Für viele ein Traum: Sich ein Einwegticket ins Urlaubsparadies nehmen, das alte Leben hinter sich lassen und am Ort der Sehnsucht ein weitgehend paradiesisches Dasein fristen – jenseits aller Alltagshektik. So weit, so Traum. Nach einer alten Weisheit soll man jedoch mit seinen Wünschen vorsichtig sein. Denn wenn man Pech hat, gehen diese auch in Erfüllung.So geschehen bei Ausbruch der Corona-Pandemie als tausende deutsche Urlauber im Ausland festsaßen. Sie waren nur mit der vagen Hoffnung bekleidet, in ihre Heimat zurückkehren zu können, während die Reiseveranstalter, zum Teil davon betroffen, in eine Agonie rutschten und darin verharrten.
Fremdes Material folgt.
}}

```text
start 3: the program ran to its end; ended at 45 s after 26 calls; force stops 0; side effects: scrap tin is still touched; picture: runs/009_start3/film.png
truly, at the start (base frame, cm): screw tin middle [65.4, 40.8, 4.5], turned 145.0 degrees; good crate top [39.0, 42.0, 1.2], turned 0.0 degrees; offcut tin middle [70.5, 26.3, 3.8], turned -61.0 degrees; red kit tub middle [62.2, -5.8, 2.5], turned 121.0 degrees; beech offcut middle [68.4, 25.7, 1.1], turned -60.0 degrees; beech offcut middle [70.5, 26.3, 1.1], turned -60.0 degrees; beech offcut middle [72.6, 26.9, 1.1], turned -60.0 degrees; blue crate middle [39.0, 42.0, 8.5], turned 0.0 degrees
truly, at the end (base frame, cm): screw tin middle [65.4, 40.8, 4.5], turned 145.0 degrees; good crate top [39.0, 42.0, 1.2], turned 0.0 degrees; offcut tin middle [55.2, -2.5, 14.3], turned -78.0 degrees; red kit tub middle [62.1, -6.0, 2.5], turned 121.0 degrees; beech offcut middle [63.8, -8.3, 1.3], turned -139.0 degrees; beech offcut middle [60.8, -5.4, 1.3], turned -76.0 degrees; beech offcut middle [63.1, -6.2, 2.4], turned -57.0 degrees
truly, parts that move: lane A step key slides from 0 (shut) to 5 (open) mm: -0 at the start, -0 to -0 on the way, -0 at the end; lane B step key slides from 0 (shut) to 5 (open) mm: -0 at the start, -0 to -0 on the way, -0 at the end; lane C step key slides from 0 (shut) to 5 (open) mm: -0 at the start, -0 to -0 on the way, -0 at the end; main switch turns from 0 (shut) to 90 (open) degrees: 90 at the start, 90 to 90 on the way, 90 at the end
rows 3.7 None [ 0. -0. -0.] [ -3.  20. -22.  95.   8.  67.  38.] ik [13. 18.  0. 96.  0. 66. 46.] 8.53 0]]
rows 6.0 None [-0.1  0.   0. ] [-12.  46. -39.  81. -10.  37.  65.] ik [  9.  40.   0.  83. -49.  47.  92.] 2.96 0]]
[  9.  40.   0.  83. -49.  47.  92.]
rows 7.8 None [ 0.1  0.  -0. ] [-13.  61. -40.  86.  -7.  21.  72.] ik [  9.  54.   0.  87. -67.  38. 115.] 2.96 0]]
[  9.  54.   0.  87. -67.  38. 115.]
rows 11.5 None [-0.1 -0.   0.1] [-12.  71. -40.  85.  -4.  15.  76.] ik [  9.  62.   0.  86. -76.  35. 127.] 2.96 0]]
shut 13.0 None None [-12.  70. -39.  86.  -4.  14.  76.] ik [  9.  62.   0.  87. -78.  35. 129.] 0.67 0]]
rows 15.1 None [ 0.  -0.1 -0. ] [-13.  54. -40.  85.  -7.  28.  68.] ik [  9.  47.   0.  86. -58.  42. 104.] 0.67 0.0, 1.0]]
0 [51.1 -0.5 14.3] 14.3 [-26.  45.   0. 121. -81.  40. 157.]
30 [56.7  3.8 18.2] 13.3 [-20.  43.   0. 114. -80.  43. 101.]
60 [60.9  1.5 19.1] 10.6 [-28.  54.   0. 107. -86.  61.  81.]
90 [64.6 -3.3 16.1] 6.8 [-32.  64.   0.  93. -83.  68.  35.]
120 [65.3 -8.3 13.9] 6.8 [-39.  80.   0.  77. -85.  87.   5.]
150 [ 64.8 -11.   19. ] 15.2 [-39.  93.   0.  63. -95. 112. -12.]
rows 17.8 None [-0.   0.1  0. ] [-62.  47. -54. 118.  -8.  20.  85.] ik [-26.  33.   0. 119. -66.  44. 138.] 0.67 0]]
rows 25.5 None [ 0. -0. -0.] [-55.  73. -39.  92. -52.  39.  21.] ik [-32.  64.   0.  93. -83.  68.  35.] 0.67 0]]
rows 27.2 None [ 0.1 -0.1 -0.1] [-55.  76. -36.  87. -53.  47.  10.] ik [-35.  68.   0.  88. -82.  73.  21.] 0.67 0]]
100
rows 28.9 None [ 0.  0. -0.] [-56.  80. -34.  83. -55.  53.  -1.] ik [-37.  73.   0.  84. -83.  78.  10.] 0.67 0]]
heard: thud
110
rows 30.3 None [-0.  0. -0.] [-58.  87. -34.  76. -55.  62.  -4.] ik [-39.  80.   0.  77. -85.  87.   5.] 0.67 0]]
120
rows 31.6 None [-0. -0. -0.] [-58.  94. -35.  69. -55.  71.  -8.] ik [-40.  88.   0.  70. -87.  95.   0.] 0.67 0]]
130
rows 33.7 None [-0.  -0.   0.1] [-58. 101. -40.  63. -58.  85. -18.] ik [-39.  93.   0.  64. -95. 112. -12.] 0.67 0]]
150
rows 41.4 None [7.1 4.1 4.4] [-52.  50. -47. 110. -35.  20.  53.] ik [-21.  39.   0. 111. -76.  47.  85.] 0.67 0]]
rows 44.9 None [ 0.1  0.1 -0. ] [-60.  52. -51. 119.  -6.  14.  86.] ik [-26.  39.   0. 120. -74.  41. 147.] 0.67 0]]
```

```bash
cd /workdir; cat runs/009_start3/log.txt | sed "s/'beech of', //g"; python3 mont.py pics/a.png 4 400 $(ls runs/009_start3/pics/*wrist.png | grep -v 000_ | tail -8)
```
Der Reiseversicherungsfonds

Aus diesem Grund brachte das Bundeskabinett am 10.02.2021 einen neuen Reisesicherungsfonds auf den Weg und stimmte damit einem von der Bundesministerin der Justiz und Verbraucherschutz vorgelegten Gesetzentwurf zu. Dieser Entwurf sieht eine Neuregelung der Insolvenzversicherung im Pauschalreiserecht vor. Für den Fall der Insolvenz verpflichtet die EU-Richtlinie 2015/2302 Reiseveranstalter dazu, im Falle ihrer Insolvenz, die von den Reisenden erhaltenen Vorauszahlungen sowie den Rücktransport der Reisenden abzusichern. In Deutschland war diese Vorgabe in § 651r BGB umgesetzt worden. Hiernach konnte die Absicherung über Versicherungen oder Bankbürgschaften erfolgen, wobei die Haftung in beiden Fällen in einem Geschäftsjahr für zu erstattende Gesamtbeträge auf rund 110 Millionen Euro pro Jahr beschränkt werden konnte. Diese Regelung soll nunmehr gestrichen werden. Die Initialzündung für dieses Vorhaben gab die Insolvenz des Thomas-Cook-Konzerns.

Systemumstellung

Der vorgestellte Entwurf sieht neben der Umsetzung der vorbenannten Eckpunkte auch eine Systemumstellung vor. Demnach soll die Insolvenzsicherung bei Pauschalreisen künftig über einen Reisesicherungsfonds erfolgen. Der Fonds soll dabei in Form einer GmbH errichtet, sich überwiegend aus Entgelten der abgesicherten Reiseanbieter speisen und als alleiniger Insolvenzabsicherer fungieren. Lediglich Kleinstunternehmer sollen sich weiter über eine Versicherung oder eine Bank absichern dürfen.Die Möglichkeit der Haftungsbegrenzung auf 110 Millionen Euro pro Jahr wird künftig entfallen. Stattdessen knüpft die Einstandspflicht des Insolvenzabsicherers an den Maximalverlust. Nach dem Entwurf entspricht der erwartbare Maximalverlust 22 Prozent des Jahresumsatzes des jeweiligen Reiseveranstalters.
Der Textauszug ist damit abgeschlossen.